Cuando una se pone a mirar de cerca el panorama actual de desarrollo de proyectos de soberanía tecnológica, tecnologías apropiadas, técnicas liberadoras y empoderadoras, encontramos a muchas compañeras feministas en el centro de estos proyectos.

Aunque las tecnologías se nos presenten como neutrales no lo son. No se diseñan en el vacío, ni se usan desde ningún lugar. El desarrollo tecnológico está marcado por unos contextos y condicionantes ideológicos que tienen que ver con el género, con nuestra orientación sexual, clase, raza, edad, cultura. Actualmente, la tendencia neoliberal global y, muy especialmente, en los contextos donde se desarrollan más intensamente ciertas tecnologías imperantes, es configurar sistemas operativos, redes, servicios e infraestructura capitalista y patriarcal que tienen importantes consecuencias en cuanto a distribución de recursos y poder. El colonialismo digital y los nuevos algoritmos opacos se asientan y nos adentran en burbujas claramente generizadas resultando un campo de cultivo ideal para las ideologías de género machistas, las de siempre y las renovadas. Así se favorece la relación privilegiada de las tecnologías de algunos países, comunidades y personas, mientras se excluye a otras.

Las posibilidades de acceso, uso y participación efectiva en el diseño de las tecnologías adolecen de importantes desigualdades de género. Los hombres blancos, occidentales, de clase alta, capacitados, heterosexuales y sus empresas, gobiernos y redes acaban dominando las tecnologías, mientras las mujeres, personas LGTBIQ* y tantas otras colectividades pueden acabar oprimidas por ello. Así hoy, la tecnología ya está politizada, y por eso necesita de una repolitización que hackee, desprograme y erosione definitivamente la fuerte alianza capitalista patriarcal.

El género y las tecnologías se construyen mutuamente de forma fluida y dinámica, sin que haya una política feminista detrás, por lo que esta co-construcción puede resultar no liberadora.

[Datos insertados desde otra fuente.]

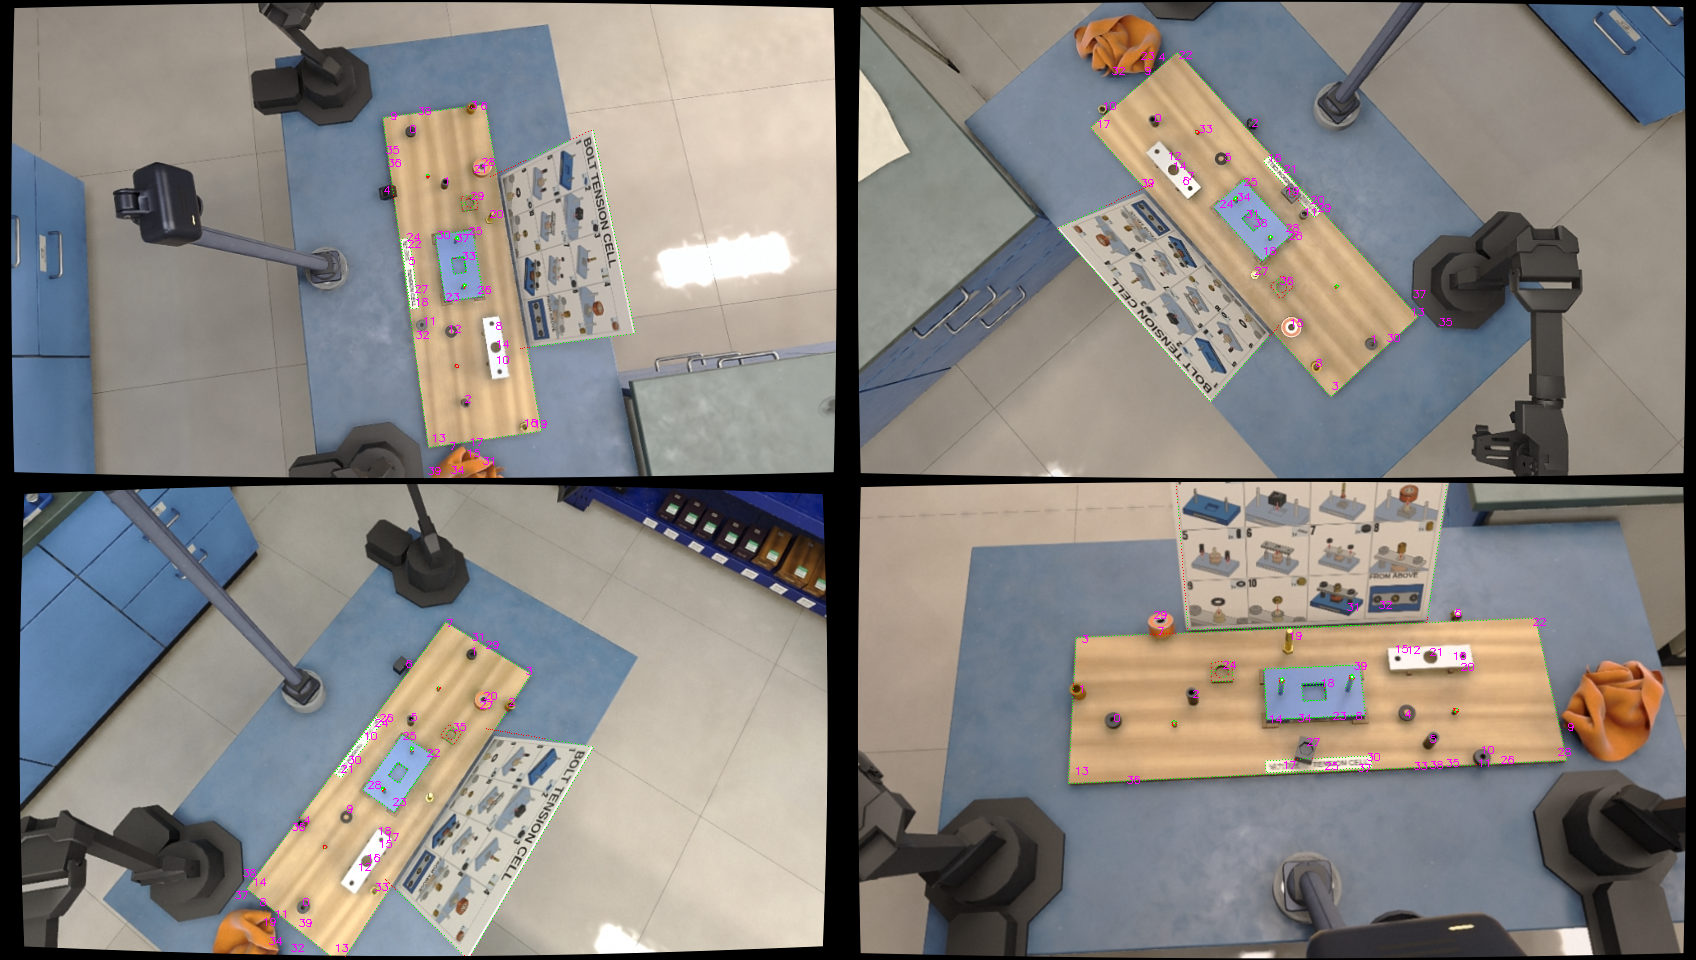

Debemos construir tecnologías que persigan y sirvan a las diversas causas y agendas feministas desde las necesidades e intereses situados y con impactos transformadores de género. Las tecnologías deben ser diseñadas, administradas y habitadas por y con las feministas y en alianza con todas las demás colectividades desprivilegiadas y en pro de la liberación, mirando desde las unas y las otras. Ello pasa, entre otros aspectos, porque los ámbitos tecnológicos resulten amigables y seguros, también libres de violencias machistas y de todo tipo. Sobre todo, debemos avanzar hacia unas tecnologías que favorezcan y sean la expresión de la diversidad, el cuidado, la autonomía, el empoderamiento y la accesibilidad para muchas más.